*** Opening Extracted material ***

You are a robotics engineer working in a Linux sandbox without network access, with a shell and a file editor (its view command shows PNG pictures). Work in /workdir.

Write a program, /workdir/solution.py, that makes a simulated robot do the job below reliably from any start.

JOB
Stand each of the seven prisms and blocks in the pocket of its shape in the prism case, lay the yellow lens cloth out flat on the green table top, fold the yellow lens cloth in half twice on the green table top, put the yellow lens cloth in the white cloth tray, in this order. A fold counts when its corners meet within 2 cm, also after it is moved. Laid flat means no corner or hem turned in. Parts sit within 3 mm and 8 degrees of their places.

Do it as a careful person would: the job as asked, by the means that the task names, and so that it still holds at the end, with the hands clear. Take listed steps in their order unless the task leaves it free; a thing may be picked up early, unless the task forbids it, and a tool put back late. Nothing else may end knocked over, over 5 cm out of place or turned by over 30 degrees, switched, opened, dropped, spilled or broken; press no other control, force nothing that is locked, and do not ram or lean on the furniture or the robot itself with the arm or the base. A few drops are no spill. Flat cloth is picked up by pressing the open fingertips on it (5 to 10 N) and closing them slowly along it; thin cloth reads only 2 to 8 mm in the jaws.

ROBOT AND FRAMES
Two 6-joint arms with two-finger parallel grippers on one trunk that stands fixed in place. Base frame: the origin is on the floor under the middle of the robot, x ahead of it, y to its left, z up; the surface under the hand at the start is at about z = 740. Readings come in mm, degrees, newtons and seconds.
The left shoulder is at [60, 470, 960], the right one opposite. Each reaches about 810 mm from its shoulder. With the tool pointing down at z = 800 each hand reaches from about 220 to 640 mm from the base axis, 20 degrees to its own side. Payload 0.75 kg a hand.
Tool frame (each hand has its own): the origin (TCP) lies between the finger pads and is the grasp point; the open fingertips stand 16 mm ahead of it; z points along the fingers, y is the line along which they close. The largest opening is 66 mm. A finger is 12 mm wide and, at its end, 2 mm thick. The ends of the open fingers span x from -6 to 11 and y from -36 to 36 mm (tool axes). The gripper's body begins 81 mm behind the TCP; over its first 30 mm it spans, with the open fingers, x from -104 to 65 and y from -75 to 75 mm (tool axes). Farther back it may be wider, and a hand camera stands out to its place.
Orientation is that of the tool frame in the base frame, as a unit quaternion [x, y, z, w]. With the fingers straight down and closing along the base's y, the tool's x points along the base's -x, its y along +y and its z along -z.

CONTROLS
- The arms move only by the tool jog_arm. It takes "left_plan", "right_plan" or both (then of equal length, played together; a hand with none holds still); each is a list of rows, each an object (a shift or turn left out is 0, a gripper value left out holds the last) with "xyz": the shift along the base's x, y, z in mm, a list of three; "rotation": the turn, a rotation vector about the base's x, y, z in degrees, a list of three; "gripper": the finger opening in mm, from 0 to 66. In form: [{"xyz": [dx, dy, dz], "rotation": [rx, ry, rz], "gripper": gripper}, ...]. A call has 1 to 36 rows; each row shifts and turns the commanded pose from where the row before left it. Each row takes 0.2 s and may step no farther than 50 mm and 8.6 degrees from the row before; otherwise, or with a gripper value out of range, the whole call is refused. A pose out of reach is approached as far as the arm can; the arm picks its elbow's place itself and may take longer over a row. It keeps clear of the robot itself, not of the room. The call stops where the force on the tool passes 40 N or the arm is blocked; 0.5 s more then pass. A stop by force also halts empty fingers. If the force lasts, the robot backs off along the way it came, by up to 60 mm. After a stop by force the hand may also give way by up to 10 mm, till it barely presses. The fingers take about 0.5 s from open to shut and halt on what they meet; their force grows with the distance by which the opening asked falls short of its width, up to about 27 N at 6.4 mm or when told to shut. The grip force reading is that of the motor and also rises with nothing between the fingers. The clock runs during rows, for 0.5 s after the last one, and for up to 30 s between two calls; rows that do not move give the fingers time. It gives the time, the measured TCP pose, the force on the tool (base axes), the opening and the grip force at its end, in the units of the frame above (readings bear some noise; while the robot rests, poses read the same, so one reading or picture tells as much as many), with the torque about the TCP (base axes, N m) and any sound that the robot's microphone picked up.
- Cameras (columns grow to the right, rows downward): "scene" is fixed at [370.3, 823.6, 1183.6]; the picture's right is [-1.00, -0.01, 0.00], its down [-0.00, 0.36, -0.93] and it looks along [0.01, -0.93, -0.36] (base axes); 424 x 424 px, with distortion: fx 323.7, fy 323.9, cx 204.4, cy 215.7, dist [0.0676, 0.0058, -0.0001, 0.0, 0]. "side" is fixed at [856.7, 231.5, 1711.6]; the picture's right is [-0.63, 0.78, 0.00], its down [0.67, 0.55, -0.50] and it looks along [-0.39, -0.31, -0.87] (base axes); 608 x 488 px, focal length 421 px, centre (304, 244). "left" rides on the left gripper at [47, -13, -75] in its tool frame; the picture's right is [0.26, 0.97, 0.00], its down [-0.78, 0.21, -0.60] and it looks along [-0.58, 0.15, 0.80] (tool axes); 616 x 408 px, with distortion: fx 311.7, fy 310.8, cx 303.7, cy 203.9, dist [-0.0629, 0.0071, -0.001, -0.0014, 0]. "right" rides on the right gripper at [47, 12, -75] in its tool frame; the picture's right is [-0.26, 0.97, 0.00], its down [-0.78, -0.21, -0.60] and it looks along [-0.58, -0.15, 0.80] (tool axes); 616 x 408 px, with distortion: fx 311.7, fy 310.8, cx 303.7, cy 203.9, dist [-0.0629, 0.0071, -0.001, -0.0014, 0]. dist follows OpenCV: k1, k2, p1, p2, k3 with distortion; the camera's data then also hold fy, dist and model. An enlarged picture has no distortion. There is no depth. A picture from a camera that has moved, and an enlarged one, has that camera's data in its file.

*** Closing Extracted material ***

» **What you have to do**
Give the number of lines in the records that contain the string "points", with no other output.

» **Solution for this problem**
2